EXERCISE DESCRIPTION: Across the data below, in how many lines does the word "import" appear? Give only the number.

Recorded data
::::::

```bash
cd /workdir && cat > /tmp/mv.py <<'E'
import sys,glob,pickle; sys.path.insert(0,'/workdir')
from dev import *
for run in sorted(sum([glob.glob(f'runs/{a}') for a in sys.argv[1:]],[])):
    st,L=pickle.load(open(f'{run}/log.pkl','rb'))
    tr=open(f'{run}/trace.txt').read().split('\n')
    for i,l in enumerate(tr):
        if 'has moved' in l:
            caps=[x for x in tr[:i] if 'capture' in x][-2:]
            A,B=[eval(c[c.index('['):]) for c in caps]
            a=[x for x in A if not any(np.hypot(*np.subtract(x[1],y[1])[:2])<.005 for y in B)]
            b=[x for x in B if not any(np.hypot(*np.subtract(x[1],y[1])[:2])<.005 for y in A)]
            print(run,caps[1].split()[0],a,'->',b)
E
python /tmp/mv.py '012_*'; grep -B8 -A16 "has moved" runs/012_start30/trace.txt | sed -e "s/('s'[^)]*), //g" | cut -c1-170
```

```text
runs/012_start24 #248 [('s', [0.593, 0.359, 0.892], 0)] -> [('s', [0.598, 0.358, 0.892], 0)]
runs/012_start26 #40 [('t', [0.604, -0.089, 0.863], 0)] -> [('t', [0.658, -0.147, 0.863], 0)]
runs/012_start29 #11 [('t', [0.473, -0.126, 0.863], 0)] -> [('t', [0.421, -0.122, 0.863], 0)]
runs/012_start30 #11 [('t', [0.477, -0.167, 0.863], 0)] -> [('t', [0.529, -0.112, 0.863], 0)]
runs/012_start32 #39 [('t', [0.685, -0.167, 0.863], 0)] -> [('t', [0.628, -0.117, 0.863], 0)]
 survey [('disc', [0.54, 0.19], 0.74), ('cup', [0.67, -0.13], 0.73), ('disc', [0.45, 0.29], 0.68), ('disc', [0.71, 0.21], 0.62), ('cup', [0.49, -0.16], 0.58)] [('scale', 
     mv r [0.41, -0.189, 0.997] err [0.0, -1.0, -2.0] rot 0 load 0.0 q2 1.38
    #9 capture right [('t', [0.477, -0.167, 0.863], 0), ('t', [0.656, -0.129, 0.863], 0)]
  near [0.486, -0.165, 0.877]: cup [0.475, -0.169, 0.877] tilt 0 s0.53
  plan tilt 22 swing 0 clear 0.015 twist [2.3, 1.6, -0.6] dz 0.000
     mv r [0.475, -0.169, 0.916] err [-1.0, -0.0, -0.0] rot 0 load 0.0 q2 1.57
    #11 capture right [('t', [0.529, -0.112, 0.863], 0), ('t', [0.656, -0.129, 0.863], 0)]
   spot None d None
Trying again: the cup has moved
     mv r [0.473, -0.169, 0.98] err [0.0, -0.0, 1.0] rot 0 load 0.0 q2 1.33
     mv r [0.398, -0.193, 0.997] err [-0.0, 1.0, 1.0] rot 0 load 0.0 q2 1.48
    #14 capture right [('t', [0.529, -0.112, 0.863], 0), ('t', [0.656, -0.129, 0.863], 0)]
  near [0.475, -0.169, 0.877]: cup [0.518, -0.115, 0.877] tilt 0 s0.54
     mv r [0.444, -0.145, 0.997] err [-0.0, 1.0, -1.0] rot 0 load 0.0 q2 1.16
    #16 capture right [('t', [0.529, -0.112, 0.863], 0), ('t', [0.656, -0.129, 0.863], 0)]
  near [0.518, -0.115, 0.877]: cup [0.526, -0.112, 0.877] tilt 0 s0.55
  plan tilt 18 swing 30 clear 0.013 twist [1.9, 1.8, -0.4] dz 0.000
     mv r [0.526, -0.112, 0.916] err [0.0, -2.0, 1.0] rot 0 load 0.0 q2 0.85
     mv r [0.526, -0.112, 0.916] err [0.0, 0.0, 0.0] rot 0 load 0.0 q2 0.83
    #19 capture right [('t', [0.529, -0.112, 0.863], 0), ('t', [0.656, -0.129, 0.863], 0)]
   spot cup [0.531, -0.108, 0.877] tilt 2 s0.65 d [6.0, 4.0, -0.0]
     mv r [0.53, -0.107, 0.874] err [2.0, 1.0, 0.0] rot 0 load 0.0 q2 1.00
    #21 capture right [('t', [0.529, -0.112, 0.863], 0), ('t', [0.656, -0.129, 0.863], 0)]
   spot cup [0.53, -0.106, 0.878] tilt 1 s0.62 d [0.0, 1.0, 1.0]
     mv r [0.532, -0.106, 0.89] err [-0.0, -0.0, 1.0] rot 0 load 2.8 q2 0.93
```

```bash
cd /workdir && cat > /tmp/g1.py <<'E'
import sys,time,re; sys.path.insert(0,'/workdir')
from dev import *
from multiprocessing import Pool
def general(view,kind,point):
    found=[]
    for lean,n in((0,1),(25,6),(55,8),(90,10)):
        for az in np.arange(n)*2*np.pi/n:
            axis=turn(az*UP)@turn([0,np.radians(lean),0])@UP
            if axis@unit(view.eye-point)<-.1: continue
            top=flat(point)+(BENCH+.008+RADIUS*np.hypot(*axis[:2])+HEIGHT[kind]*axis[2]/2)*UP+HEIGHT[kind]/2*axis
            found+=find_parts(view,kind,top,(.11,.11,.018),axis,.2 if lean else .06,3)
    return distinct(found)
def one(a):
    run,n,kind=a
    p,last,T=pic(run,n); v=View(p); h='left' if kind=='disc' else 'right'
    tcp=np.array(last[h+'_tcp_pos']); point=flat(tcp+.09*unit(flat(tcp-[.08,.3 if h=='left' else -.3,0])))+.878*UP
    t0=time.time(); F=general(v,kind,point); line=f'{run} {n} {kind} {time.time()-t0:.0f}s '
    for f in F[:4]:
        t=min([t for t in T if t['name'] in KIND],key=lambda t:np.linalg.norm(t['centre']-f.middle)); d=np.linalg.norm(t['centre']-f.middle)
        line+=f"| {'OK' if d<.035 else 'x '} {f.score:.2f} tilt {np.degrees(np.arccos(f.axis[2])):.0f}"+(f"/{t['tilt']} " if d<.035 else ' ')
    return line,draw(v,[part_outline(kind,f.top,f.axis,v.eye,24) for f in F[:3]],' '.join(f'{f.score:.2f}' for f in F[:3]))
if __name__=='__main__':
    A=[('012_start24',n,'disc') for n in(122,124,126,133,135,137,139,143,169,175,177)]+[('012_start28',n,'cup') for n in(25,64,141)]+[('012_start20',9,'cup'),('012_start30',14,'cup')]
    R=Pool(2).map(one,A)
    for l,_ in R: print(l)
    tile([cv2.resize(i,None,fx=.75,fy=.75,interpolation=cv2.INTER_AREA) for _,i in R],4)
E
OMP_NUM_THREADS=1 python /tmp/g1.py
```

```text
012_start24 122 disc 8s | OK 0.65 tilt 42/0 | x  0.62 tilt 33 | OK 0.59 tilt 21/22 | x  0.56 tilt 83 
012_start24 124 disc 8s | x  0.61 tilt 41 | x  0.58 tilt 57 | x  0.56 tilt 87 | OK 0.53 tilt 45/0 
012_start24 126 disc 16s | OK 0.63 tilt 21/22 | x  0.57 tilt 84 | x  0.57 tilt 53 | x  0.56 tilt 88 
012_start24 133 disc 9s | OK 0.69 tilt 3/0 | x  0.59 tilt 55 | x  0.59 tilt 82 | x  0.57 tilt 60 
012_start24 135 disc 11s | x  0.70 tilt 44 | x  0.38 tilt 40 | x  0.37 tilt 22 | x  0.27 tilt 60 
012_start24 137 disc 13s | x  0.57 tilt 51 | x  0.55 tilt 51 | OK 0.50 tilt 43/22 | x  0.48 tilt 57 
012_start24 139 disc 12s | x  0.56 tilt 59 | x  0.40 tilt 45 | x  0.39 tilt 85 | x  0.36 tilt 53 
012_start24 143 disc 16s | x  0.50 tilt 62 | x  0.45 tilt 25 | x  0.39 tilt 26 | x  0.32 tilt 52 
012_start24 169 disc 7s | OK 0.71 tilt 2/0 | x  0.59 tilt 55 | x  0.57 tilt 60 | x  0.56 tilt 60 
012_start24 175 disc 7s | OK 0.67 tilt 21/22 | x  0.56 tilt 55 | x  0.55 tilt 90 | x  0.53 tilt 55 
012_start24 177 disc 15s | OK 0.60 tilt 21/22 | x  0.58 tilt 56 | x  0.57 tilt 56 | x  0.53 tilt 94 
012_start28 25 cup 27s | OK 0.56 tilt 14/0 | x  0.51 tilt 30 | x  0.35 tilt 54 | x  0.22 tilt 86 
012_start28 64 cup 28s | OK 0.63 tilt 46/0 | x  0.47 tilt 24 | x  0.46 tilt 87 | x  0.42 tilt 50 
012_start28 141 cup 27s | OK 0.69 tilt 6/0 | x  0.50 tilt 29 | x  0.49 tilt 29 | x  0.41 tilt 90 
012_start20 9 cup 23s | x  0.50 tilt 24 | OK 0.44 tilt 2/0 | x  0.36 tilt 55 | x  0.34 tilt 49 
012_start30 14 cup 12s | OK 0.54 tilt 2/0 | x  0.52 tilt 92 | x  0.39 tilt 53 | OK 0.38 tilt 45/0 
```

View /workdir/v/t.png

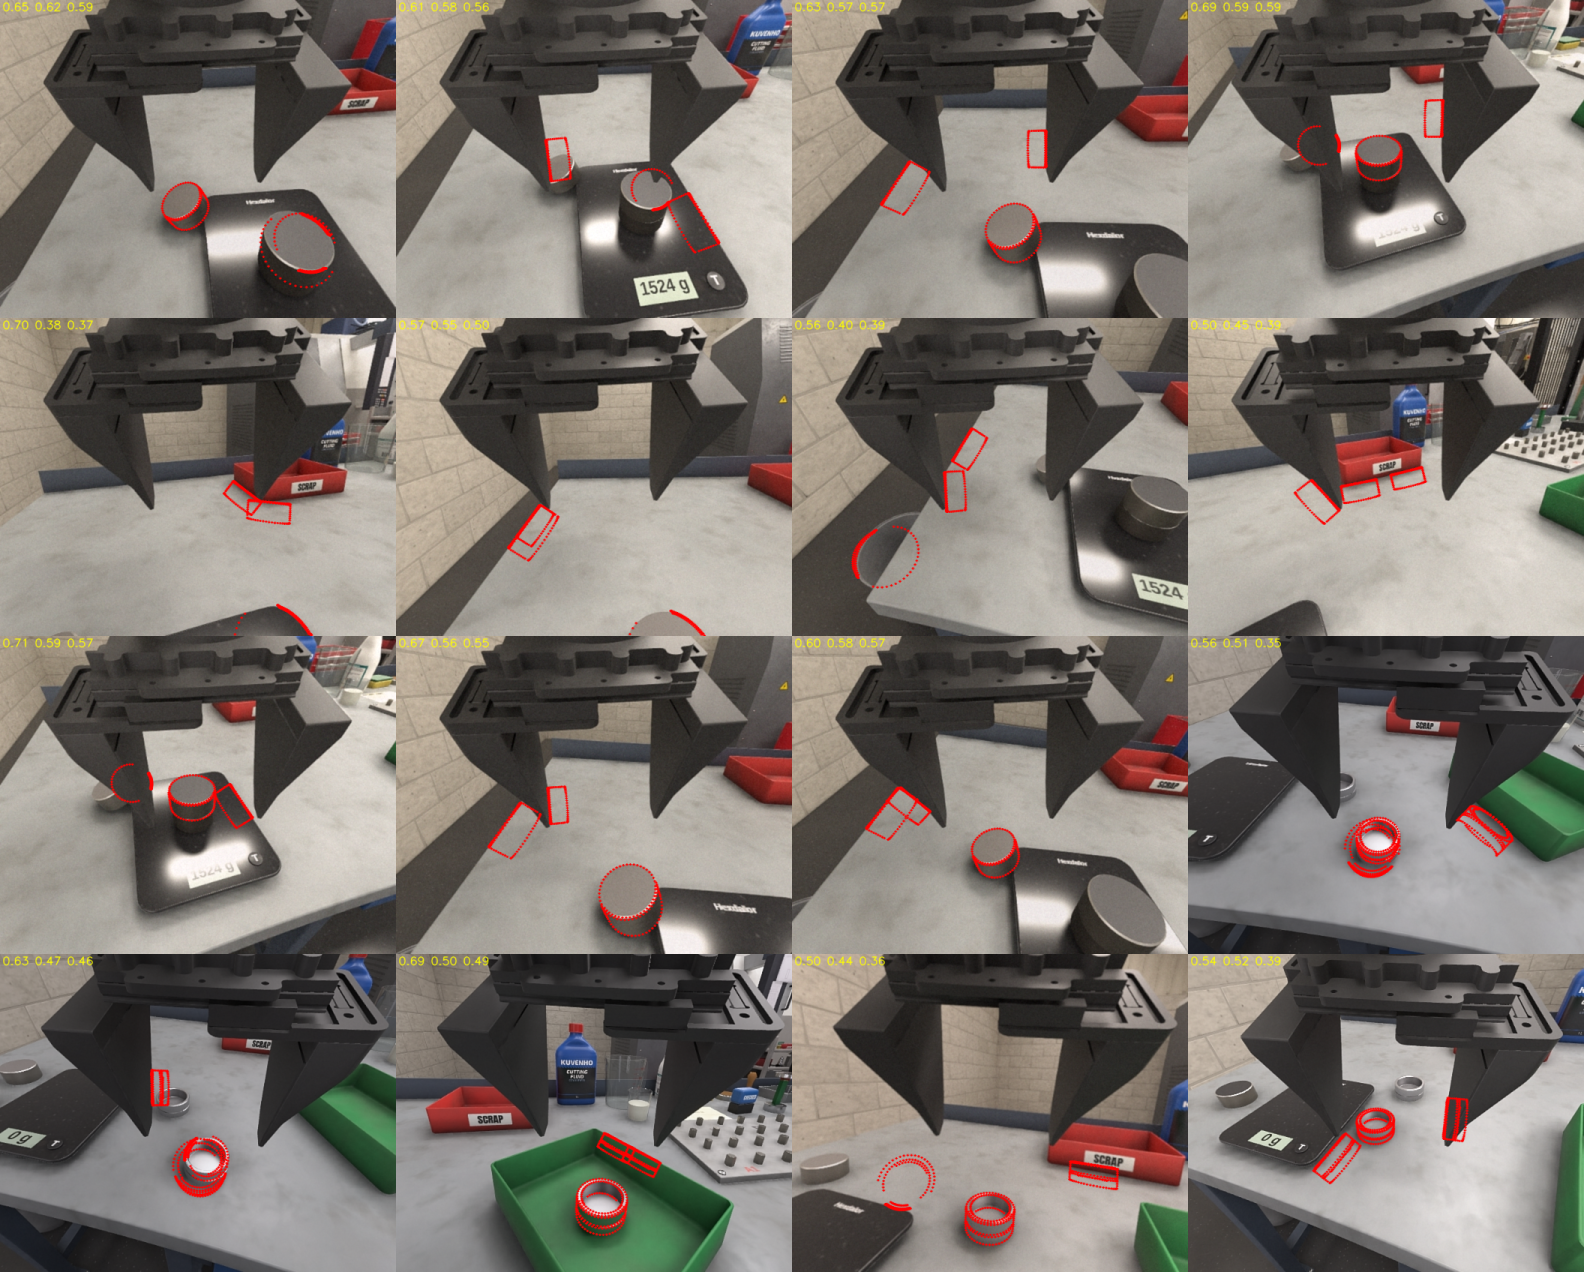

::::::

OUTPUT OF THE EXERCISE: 5